Effect of Acoustics on Droplet Grouping Behaviour in a Single Stream of Droplets

Droplet and particle grouping can be influenced by applying an acoustic field and have practical applications such as particle scavenging and aerosol filters of engine exhaust and air purifiers. The present work experimentally investigates the influence of a standing acoustic wave on a single stream of droplets. The experimental setup consists of an acoustic transducer and a reflector plate through which the droplet stream passes in the presence or absence of an external pressure field generated by a standing acoustic wave. A droplet stream is generated with the help of a nozzle connected to a pressurized working fluid supply and piezoelectric transducer to control the spacing between droplets.
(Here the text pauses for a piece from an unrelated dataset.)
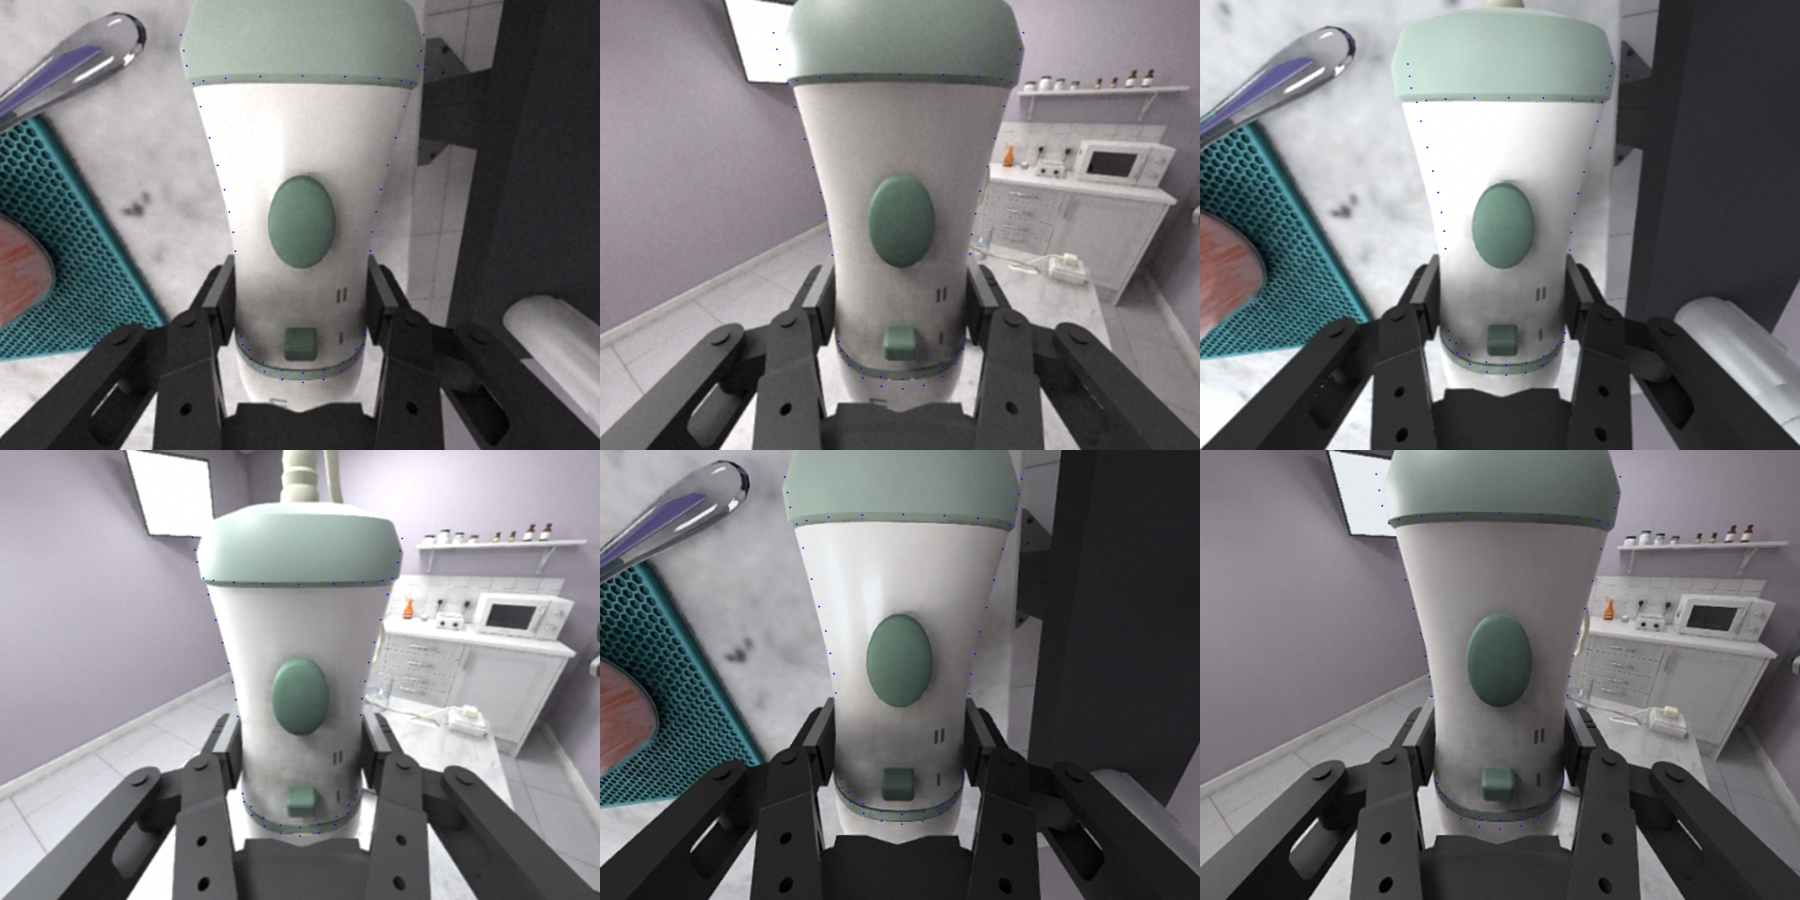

The effect of the acoustic pressure field on the droplet stream generated by the nozzle operated at different piezoelectric excitation frequencies and fluid pressures is investigated. Droplet stream characteristics at every nozzle excitation frequency are observed with a high-speed camera when the acoustic field is switched OFF and ON. The competing effect of nozzle excitation frequency and acoustic field is observed. At lower nozzle frequencies, the nozzle generates an unstable stream of droplets having different sizes and spacings between them. When the acoustic field is applied at these lower frequencies, the stream of droplets becomes organized, and in some cases, it becomes equispaced and of the same size. However, an opposite behavior is observed at higher frequencies. In these cases, as the acoustic field is applied, an equispaced mono-disperse droplet stream becomes unstable due to the coalescence of droplets within the stream.